- Saturday, 05/27/2023 ** 13:19 Tried watching some "Tsoding" streams to see what steaming for programming looks like. I'm not sure if I'll start streaming again, but his investigation of Zig was very insightful.
Almost-quote of a language: "Developing a language could be just like discovering a game. A game is designed to teach you how to play it - to discover new tips and tricks without realizing that the system is teaching you how to progress. The process of using a language - from the starting process, the error messages, and so on - should be designed like a game, to inform the user to navigate the language and teach them features."
All computer programs are the same; a program is a tool that a user has to learn. Choosing the right way to help your users is vital to helping your users understand how to use your program.
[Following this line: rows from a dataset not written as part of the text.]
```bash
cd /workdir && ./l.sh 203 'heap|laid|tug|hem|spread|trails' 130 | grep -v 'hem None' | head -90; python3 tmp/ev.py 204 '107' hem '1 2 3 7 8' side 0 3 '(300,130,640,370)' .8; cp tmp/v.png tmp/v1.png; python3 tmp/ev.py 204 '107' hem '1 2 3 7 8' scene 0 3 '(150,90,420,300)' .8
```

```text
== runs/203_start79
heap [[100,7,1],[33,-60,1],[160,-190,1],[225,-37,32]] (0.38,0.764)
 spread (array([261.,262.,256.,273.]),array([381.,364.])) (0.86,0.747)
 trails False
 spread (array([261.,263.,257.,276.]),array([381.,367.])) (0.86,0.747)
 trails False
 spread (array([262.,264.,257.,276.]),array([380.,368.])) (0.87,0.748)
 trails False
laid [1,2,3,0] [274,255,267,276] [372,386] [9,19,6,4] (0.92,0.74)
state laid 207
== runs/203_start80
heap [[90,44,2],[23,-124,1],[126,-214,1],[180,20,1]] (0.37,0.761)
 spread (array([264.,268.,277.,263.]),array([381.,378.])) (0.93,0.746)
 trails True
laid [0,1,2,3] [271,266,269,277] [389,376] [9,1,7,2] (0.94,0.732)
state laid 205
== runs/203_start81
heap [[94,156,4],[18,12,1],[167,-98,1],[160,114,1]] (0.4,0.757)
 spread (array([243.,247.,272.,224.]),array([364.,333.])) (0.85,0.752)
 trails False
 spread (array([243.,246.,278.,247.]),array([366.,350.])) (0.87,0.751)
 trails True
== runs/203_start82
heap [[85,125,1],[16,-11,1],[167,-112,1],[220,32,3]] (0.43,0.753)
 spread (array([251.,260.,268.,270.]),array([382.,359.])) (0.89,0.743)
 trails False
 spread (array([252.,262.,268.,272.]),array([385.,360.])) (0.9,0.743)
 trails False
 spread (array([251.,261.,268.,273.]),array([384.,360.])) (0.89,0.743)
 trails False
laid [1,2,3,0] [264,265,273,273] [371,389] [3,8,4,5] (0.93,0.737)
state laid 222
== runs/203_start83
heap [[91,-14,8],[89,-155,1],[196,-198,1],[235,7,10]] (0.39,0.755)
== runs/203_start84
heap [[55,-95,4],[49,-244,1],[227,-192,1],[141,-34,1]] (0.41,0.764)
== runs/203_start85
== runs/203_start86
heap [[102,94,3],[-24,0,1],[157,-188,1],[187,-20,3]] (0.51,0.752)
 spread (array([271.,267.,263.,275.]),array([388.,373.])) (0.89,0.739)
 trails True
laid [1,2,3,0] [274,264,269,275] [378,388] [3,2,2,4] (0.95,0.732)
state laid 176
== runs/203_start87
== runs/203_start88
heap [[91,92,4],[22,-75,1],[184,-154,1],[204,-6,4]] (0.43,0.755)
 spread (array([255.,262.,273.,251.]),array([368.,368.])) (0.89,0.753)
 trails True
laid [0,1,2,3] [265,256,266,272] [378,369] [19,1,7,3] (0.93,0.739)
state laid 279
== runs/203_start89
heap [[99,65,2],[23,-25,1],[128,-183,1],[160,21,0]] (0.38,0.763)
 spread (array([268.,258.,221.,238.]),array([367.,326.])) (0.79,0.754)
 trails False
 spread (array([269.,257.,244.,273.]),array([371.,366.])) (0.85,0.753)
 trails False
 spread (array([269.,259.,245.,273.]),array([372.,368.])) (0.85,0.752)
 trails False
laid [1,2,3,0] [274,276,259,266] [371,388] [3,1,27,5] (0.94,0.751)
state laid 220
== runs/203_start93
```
Do I provide a manpage? A --help
flag? Good error messages? A website with a great search bar? An interactive tutorial? A supportive Discord community? How do I determine what the best way is to teach my users to use my software?
Today I've also been testing out the Helix
editor, software that claims to be a modern replacement from neovim. The program claims to be a complete rewrite, but effectively rewrites and compiles in expressive neovim packages and configurations to produce the best source code editing experience out of the box. The best aspecf of this is the help menu, though - as soon as I started typing and saw a keybind that I didn't expect, I was (1) shown a menu of all possible keyboard shortcuts, and (2) shown an English explanation of my action in a pop-up. I felt encouraged to play - trying more keyboard shortcuts helped me understand more about the system! - and it was incredibly easy to find tools like the file browser and to start using the modal editing features. It's still a bit confusing to open the program to an empty buffer - but their onboarding experience is doing a lot of things right.
At work, a principle design focus is killing any sort of product tour. We include one as a crutch - it allows us to explain features we're quickly adding support for to the platform because we're building a product without clear competitors or comparators - but making UX feel seamless - teaching the user to use the product as they explore - is our primary focus. Presenting information-dense views with affordances to attract the eyes to particular aspects of the interface encourages the user to look at - and interact with - parts of the screen, and in doing so, I hope they learn. ** 13:40 Test for my website's sidebar hierarchy:
home ├╴pages ├╴c ├╴c-style ├╴ helpers ├╴making-c ├╴journals ├╴2020-10-10 ├╴2020-10-05 ├╴files
and questions:
- How do I better visualize deep nesting? (The above isn't very clear.).
- How deep should a website go?
- What should be visualized? Connections? Graphs? Headings? What is important enough to visualize?
Some pros:
- I love the table style that I have going so far, and think it will apply wonderfully to
ascii
art. It's a wonderful pattern to reuse. - The website should feel as configurable and as interconnected as possible; things changing on one page should affect others, information should be shared whenever possible.
Thoughts on the framework so far:
- I am loving zig's 'comptime' features. I can feel the paradigm in my website framework too. The framework has three distinct stages: the static generation stage, the javascript integration stage, and the deployment to user stage. Each has different information available, and our goals are to both minimize the amount of work necessary to redo that information and to make use of that information in a way that's as expressive as possible. There are still lots of things to solve, i.e.: How does hot reloading function for pages depending on source files? What information do we want to show on the site that's "live" (loaded when the client visits the website - as opposed to loading the information when the file is built or when the file is served). ** 13:56 I want a git commit that tracks not only when it was made, but also where it was made, how the weather was, etc... ** 20:10 Taste is changing. I used to think that keeping photos flat, collapsed, straightforward, with lines pinned and corners all at sharp angles, was the way to go. The more work I do and the more time I spend outside, the more I realize that I want my screen to feel expansive and broad, to include as much information as possible, to make the viewer feel a real sense of depth - like they're not just squaring up with a digital screen, but that they're seeing another place.